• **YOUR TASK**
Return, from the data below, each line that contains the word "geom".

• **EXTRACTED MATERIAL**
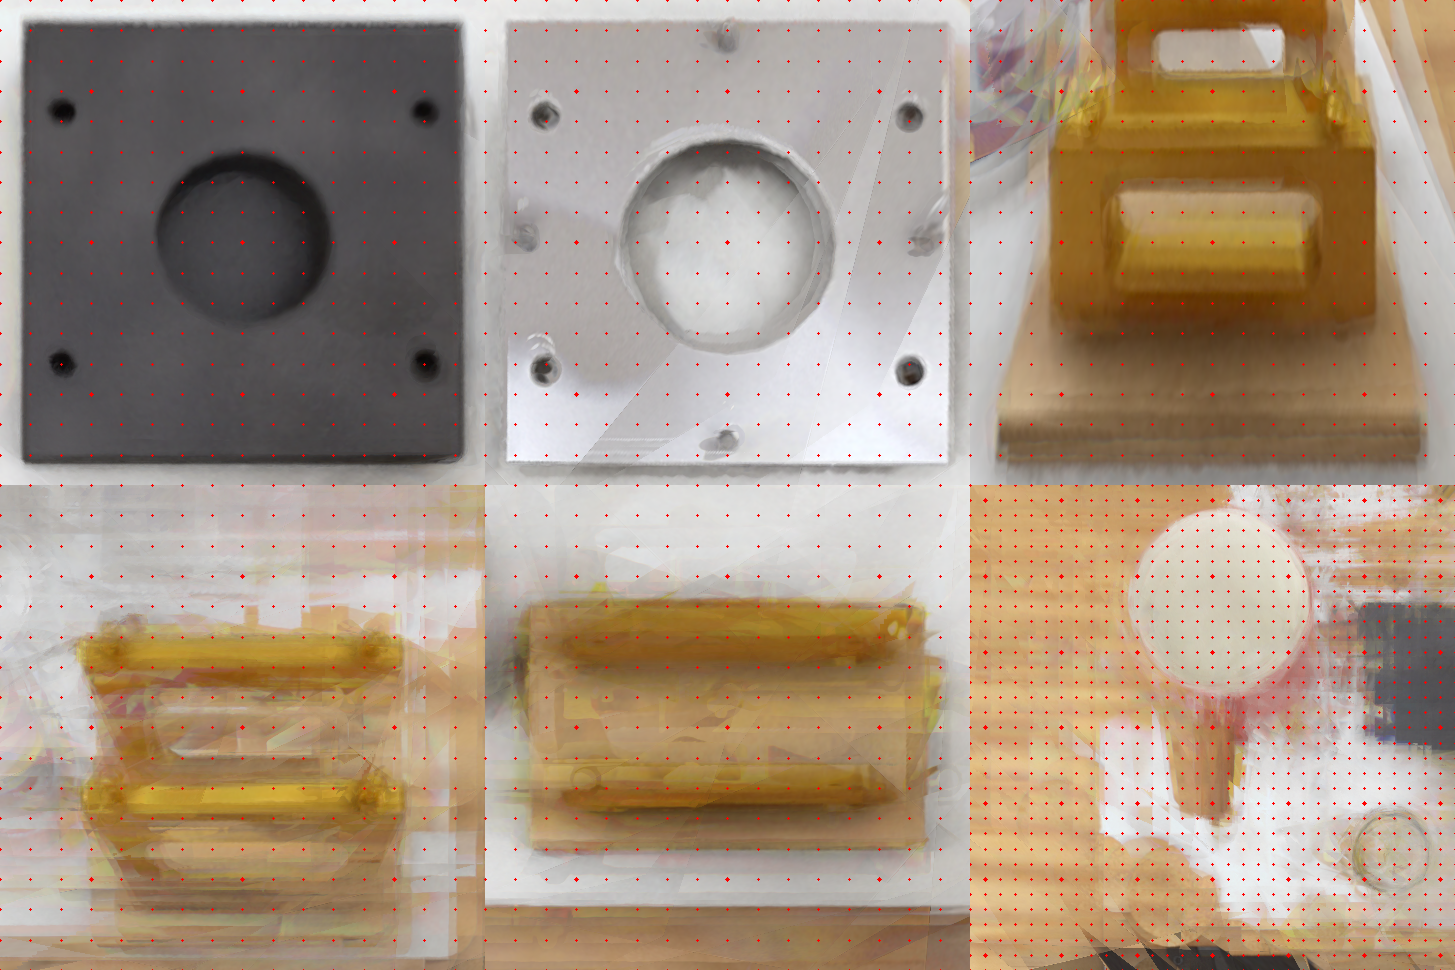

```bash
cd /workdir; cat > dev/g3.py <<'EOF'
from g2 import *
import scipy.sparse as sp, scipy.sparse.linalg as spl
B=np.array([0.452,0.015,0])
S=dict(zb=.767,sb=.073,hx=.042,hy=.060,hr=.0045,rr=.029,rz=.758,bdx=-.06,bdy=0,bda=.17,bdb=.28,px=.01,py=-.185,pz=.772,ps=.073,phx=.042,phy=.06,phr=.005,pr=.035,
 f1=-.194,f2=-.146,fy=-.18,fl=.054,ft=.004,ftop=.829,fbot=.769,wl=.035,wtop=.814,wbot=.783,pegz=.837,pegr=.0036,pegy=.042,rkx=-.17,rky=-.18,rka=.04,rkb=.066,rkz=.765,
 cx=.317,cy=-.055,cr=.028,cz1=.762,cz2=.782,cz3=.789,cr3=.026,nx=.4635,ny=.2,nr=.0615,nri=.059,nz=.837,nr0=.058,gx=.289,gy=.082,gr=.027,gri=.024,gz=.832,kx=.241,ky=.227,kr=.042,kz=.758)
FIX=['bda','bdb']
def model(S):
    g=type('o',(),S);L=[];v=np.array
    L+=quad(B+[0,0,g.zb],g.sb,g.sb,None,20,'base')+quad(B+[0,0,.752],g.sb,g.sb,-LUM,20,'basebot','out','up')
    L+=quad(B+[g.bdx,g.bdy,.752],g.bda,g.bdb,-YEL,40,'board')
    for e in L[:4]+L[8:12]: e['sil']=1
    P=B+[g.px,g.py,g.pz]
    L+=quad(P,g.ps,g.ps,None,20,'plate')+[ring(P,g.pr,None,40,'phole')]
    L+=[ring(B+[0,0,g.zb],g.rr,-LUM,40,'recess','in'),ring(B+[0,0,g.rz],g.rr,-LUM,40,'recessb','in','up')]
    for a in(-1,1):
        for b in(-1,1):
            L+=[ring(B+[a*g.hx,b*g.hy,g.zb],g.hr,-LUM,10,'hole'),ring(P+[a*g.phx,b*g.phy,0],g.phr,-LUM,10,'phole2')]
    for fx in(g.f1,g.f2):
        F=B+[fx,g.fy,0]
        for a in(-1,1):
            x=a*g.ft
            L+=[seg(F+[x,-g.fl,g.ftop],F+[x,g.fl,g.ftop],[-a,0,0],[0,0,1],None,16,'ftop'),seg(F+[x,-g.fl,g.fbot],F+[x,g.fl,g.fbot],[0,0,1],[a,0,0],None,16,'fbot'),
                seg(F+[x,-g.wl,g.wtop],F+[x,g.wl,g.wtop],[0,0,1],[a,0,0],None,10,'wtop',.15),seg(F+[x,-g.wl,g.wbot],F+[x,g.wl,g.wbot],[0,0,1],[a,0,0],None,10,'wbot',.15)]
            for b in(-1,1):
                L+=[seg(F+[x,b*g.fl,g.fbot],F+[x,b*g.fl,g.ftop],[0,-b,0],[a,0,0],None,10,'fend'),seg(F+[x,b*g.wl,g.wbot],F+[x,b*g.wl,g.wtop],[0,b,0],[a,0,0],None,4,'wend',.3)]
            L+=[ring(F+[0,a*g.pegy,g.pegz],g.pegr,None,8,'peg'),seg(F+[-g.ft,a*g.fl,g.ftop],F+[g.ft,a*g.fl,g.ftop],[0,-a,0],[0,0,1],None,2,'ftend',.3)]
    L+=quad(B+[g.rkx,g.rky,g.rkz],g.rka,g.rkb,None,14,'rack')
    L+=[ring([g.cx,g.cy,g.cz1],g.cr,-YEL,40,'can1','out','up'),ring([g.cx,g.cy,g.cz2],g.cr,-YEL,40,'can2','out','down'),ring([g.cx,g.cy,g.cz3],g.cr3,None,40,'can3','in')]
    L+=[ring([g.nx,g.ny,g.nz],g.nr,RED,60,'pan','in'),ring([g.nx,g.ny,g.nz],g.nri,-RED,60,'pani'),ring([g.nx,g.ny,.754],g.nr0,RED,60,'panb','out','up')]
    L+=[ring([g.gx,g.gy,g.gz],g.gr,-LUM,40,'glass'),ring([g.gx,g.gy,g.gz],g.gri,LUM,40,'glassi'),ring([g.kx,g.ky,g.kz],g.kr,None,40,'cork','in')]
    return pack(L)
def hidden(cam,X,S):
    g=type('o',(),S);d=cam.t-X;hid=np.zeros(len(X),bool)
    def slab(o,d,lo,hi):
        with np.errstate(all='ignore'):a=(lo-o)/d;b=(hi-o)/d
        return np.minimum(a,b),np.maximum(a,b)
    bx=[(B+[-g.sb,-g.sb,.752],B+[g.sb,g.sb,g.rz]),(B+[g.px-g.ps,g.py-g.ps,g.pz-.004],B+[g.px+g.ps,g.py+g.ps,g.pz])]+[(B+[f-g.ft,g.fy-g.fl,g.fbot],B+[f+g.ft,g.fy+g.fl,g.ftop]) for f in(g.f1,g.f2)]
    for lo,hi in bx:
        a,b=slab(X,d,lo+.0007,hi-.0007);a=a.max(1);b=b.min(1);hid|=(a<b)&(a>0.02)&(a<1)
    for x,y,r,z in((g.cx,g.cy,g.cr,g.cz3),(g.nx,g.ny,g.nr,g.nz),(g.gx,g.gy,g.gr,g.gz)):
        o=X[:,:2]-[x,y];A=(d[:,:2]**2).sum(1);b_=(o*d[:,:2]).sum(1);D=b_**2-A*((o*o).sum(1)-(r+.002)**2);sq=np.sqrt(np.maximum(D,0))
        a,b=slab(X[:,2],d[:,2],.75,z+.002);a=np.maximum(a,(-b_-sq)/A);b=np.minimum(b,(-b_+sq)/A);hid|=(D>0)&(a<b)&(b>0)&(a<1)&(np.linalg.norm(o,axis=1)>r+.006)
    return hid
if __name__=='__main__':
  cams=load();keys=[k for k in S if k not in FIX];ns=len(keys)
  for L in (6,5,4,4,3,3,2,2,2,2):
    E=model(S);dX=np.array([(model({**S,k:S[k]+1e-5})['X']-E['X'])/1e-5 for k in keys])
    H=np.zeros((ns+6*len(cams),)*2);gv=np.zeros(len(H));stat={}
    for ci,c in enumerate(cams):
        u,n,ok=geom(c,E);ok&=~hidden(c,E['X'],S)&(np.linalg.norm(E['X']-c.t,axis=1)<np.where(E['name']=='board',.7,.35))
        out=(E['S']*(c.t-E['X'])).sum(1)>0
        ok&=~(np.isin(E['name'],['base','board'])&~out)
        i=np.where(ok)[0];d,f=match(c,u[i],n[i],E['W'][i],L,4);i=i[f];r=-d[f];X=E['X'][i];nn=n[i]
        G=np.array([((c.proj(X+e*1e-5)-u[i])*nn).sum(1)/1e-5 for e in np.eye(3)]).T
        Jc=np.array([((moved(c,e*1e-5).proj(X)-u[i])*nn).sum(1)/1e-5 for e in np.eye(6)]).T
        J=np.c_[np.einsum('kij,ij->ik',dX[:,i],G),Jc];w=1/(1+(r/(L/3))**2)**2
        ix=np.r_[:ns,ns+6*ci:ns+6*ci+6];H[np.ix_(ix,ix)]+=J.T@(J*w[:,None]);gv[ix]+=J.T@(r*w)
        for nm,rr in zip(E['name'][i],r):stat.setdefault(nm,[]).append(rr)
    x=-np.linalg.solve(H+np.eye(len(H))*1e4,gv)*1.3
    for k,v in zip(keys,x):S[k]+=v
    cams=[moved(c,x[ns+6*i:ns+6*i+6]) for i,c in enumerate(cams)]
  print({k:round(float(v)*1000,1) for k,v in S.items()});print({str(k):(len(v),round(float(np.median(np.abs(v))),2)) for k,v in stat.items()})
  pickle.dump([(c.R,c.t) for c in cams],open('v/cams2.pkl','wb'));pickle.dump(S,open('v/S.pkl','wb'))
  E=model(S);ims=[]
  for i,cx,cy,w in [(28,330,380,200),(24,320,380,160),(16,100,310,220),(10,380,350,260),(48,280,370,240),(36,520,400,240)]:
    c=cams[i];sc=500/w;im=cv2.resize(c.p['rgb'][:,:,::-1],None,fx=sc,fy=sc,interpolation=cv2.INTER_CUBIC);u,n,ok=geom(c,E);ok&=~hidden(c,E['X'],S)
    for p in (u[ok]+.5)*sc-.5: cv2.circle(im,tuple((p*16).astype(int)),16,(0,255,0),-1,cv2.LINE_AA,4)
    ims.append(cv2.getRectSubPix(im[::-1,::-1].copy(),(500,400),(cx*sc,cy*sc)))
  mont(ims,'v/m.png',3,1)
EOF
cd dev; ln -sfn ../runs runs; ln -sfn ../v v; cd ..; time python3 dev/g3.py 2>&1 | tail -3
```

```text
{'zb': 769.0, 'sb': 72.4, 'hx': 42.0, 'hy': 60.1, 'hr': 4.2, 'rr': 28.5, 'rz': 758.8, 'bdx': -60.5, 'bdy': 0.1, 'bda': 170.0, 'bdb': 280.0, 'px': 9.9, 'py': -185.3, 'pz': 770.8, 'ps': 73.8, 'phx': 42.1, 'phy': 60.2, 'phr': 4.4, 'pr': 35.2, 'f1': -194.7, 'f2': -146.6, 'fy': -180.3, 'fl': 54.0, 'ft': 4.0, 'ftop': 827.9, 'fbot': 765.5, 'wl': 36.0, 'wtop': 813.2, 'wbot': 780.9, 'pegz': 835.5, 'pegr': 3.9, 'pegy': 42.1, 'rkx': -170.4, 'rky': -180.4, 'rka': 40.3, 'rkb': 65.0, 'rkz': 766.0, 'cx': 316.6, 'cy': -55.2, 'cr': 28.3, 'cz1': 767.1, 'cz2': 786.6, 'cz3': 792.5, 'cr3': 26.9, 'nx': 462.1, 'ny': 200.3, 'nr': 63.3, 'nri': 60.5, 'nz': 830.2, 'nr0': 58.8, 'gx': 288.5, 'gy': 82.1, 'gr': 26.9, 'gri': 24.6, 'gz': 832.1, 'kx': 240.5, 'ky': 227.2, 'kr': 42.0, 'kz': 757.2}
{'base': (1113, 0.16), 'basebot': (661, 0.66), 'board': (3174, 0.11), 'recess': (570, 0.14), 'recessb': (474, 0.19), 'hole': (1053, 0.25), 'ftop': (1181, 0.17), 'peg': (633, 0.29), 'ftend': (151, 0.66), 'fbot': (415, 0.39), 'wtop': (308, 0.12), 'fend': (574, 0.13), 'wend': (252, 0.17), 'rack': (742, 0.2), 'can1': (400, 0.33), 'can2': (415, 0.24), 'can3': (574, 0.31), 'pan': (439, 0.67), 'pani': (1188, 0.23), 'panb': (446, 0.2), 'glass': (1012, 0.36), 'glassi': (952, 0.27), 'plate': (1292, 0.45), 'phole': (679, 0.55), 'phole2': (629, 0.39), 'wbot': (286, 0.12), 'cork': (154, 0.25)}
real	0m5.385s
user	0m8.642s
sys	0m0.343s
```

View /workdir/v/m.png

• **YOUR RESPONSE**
        u,n,ok=geom(c,E);ok&=~hidden(c,E['X'],S)&(np.linalg.norm(E['X']-c.t,axis=1)<np.where(E['name']=='board',.7,.35))
    c=cams[i];sc=500/w;im=cv2.resize(c.p['rgb'][:,:,::-1],None,fx=sc,fy=sc,interpolation=cv2.INTER_CUBIC);u,n,ok=geom(c,E);ok&=~hidden(c,E['X'],S)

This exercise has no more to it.